日常的な事大主義は、個人や集団が権力や影響力のある人に従属し、自分の利益や安全を確保しようとする態度を指します。これは、歴史的な外交政策に基づく事大主義と似た概念ですが、現代社会では職場、学校、家庭、コミュニティといったさまざまな場面で見られます。

「日常生活における事大主義の具体例」

1. 職場での事大主義

◾️上司に媚びへつらう態度
会社や組織の中で、権力を持つ上司に対して過度に従順な態度を取り、自分の地位を守ろうとする行動が見られます。このような人は、上司の意見に無条件で同意し、必要以上に褒めたり、過度に気を使ったりします。一方で、地位の低い同僚や部下には冷たく接したり、偉そうな態度を取ることが多いです。

🔹例: 会議中、上司の意見にのみ従い、他の意見を軽視する。上司がいない場では部下に高圧的な態度を取る。

2. 学校やコミュニティでの事大主義

◾️人気者や権力者に従う
学校やコミュニティでは、人気者やリーダーに従うことで、自分の立場を守る人がいます。こうした人は、リーダーに対しては従順である一方で、自分より弱い立場の人やグループに対しては無視やいじめなどの行動を取ることがあります。

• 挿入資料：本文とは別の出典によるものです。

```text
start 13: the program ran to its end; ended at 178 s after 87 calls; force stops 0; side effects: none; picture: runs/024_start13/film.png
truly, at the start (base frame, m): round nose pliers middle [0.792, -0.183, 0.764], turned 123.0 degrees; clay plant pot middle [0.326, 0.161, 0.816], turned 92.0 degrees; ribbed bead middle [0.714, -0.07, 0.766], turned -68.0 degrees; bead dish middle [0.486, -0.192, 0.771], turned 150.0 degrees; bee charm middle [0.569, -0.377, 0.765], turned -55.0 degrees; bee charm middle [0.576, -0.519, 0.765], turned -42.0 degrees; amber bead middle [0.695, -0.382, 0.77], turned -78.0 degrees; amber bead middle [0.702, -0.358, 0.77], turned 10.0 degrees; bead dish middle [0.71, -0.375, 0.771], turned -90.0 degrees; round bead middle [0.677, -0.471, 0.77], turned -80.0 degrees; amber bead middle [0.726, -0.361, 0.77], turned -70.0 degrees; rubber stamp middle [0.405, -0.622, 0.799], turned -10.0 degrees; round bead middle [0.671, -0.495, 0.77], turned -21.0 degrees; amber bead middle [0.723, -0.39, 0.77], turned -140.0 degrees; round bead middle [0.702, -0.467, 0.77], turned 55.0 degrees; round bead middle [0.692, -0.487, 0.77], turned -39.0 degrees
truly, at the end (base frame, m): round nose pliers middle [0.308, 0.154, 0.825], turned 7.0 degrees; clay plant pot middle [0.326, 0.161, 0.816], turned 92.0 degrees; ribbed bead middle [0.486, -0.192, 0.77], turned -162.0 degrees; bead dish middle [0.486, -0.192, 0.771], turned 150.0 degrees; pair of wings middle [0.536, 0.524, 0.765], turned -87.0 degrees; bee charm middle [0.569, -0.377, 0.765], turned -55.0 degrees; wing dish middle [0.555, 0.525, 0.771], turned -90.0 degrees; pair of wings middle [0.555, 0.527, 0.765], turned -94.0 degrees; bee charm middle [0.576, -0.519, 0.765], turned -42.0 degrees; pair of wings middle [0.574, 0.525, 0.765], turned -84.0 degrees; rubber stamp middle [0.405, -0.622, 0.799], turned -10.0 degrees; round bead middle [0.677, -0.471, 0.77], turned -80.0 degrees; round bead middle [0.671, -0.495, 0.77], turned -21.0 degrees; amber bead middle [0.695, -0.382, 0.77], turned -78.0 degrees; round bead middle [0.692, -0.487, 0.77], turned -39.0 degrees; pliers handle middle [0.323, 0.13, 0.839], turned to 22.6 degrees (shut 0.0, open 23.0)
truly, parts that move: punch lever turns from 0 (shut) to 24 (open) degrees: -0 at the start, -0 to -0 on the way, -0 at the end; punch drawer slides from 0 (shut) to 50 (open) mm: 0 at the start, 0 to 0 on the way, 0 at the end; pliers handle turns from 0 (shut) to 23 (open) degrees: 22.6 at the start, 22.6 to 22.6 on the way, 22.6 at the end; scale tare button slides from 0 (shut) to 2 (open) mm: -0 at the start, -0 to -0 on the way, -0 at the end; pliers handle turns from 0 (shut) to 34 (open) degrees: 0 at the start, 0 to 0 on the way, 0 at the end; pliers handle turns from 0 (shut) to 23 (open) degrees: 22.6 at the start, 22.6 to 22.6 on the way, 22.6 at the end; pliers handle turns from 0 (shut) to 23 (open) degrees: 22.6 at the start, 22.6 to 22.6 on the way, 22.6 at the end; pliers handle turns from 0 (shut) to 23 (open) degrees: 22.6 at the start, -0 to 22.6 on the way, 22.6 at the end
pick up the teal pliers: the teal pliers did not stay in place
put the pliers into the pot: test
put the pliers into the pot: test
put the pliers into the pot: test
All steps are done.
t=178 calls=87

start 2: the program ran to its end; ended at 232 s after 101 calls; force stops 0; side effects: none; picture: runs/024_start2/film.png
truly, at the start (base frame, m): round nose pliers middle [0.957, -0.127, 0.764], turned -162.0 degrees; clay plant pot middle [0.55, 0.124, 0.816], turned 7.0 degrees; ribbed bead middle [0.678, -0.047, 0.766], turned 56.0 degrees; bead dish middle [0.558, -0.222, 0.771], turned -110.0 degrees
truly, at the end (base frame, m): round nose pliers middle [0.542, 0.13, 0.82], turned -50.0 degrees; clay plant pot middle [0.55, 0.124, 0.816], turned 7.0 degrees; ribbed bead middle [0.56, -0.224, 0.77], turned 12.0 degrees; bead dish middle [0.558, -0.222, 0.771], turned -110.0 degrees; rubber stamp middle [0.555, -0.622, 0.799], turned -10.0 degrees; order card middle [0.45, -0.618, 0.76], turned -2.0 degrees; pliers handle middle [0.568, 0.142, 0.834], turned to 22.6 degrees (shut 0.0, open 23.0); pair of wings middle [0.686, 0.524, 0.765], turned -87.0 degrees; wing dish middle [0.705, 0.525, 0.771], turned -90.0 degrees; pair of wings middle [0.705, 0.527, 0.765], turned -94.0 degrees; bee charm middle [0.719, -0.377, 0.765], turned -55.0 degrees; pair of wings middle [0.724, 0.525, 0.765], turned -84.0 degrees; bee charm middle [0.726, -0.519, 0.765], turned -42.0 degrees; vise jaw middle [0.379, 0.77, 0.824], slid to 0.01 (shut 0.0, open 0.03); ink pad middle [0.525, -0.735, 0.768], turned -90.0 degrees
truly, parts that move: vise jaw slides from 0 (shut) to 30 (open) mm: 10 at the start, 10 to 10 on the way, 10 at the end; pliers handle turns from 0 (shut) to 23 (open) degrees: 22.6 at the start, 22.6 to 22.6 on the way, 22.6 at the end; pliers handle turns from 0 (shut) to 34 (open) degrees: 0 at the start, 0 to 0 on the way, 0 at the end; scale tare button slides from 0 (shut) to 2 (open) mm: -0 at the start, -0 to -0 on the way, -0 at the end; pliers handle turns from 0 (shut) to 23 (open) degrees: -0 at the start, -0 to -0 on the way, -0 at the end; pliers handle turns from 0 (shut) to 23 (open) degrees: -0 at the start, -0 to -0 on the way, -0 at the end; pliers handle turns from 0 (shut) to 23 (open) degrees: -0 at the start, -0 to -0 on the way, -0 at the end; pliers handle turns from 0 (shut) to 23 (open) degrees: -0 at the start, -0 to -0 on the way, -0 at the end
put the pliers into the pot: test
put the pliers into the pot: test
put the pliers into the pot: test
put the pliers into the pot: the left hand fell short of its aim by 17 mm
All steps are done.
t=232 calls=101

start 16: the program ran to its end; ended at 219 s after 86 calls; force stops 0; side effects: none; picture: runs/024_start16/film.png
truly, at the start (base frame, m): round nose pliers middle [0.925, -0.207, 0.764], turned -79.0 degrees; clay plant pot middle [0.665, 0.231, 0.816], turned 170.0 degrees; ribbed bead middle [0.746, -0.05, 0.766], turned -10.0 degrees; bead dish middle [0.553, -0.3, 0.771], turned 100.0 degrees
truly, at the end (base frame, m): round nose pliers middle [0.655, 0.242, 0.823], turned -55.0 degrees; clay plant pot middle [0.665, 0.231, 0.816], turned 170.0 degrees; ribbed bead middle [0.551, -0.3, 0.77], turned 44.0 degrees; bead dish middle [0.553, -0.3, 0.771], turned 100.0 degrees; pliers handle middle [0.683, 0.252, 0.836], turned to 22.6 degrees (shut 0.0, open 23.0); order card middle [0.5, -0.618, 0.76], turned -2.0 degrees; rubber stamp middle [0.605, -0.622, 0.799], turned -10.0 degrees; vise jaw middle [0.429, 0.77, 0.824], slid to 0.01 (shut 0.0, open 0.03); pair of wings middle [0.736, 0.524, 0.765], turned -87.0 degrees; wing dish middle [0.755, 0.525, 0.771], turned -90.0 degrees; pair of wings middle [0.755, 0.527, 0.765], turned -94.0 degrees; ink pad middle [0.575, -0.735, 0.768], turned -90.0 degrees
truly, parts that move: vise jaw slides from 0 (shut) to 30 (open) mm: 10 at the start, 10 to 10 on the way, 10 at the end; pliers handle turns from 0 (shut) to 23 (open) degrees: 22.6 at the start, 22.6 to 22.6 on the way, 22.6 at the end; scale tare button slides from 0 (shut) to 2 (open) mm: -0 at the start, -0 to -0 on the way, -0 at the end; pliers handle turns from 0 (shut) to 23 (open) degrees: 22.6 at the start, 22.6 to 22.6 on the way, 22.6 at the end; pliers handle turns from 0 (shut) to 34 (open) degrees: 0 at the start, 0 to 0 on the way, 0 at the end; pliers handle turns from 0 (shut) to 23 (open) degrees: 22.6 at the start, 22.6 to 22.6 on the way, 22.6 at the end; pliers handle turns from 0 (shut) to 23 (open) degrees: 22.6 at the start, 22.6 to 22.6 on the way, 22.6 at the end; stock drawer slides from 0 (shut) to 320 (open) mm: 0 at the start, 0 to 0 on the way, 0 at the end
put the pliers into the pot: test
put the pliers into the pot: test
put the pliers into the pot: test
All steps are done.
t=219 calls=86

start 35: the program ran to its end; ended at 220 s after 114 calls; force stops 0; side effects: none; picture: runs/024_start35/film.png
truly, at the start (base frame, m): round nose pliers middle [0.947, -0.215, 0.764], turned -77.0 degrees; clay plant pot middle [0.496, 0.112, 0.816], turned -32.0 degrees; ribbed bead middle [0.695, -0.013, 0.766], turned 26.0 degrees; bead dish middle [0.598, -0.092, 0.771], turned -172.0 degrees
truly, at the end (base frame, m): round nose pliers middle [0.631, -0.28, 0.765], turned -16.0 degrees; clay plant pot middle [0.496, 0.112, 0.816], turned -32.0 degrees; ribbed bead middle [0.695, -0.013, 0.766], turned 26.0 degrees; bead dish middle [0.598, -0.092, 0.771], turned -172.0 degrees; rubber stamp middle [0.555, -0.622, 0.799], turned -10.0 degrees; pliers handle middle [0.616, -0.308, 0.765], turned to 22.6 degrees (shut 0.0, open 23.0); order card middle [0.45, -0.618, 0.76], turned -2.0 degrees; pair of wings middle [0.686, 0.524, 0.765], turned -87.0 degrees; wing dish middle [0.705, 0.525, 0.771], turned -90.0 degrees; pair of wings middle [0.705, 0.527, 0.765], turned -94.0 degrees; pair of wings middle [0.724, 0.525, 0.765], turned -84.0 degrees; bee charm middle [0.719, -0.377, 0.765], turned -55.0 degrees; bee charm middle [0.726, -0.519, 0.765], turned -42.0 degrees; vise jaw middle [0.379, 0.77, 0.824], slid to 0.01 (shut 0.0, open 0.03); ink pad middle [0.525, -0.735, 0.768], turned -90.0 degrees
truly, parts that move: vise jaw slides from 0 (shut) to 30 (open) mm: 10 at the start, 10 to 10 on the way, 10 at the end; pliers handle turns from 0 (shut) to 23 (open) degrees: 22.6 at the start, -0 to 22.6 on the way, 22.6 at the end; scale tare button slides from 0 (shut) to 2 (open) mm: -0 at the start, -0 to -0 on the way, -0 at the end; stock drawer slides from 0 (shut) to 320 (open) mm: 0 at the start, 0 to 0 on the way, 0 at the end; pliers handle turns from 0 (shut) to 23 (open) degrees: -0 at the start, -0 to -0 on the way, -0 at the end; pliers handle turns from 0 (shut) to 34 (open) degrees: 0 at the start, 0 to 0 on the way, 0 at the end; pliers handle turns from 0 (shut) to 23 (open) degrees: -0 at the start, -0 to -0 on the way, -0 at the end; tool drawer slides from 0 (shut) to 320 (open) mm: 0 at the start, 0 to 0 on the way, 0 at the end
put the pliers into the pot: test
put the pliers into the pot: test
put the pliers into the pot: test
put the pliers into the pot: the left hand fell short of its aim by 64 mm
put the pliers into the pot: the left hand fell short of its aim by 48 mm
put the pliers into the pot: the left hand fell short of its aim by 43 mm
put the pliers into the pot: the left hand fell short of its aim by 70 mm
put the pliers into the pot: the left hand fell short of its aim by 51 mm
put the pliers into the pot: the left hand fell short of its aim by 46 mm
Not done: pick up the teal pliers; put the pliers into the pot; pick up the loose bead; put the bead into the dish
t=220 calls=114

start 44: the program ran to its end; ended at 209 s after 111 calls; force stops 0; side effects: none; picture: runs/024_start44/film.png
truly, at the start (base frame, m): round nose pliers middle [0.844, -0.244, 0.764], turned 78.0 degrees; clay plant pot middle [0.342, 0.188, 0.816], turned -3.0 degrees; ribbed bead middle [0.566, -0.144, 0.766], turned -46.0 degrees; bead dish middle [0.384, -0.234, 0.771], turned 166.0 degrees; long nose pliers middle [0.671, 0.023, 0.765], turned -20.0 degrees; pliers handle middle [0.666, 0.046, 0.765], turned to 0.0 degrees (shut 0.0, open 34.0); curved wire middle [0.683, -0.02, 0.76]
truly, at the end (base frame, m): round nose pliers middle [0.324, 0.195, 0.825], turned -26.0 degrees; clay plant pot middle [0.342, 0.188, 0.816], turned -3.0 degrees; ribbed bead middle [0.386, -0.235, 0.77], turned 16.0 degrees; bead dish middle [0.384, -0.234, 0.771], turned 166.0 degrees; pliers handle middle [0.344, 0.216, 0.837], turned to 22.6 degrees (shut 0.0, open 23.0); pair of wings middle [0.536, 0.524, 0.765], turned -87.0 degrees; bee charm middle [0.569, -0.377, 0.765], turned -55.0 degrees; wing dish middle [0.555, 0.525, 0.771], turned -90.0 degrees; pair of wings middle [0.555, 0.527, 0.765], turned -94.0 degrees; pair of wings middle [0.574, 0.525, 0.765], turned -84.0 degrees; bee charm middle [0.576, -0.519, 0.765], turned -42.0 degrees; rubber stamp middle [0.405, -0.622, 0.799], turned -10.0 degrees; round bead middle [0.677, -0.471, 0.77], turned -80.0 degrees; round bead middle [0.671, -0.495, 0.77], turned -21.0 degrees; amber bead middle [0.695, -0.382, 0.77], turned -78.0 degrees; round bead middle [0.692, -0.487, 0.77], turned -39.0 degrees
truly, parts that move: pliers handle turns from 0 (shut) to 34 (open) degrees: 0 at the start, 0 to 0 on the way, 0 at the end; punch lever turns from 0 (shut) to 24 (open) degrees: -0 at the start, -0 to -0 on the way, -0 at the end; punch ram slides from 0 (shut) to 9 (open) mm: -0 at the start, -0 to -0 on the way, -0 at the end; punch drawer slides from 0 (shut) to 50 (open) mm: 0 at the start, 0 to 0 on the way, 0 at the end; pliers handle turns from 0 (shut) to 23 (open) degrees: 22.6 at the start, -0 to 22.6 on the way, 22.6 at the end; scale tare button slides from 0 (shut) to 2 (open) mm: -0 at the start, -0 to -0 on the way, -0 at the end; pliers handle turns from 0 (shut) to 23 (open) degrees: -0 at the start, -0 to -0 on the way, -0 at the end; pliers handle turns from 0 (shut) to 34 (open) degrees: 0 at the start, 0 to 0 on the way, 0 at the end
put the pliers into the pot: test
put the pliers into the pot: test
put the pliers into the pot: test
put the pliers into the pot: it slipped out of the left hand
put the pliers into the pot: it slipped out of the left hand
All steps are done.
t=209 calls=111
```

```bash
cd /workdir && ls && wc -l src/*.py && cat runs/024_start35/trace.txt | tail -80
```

🔹例: クラスのリーダー的存在に気に入られようとするために、リーダーに同調して他の生徒をいじめたり、冷たくする。

3. 家庭内での事大主義

◾️権威的な家族に依存する
家庭内では、権威のある家族、例えば親や配偶者に従うことで、自分の地位や安定を保つための行動が見られます。家庭内での決定権を持つ人に対して過度に従い、他の家族メンバー、特に年少者や地位の低い者に対しては横暴な態度を取ることがあります。

🔹例: 家庭内で親の前では従順な態度を取るが、兄弟や姉妹に対しては支配的に振る舞う。

4. 友人関係での事大主義

◾️影響力のある友人に依存する
友人関係の中で、特定の友人が経済力や社会的地位などで優位に立っている場合、その人に媚びることで自分の利益を守ろうとすることがあります。影響力の強い友人に過剰に従順な態度を取り、その影響力を利用して他の友人関係でも優位に立とうとするのが典型的です。

🔹例: 影響力のある友人がいるグループで、その友人の意見に無条件で同意し、その友人に反対する他のメンバーを無視する。

5. 企業や組織での事大主義

◾️顧客や取引先に対する態度の変化
企業やビジネスの場でも事大主義的な行動が見られます。特に大手企業や重要な取引先には媚びへつらい、彼らの要求を過度に優先する一方で、小さな取引先や影響力の少ない顧客には冷たく接することがあります。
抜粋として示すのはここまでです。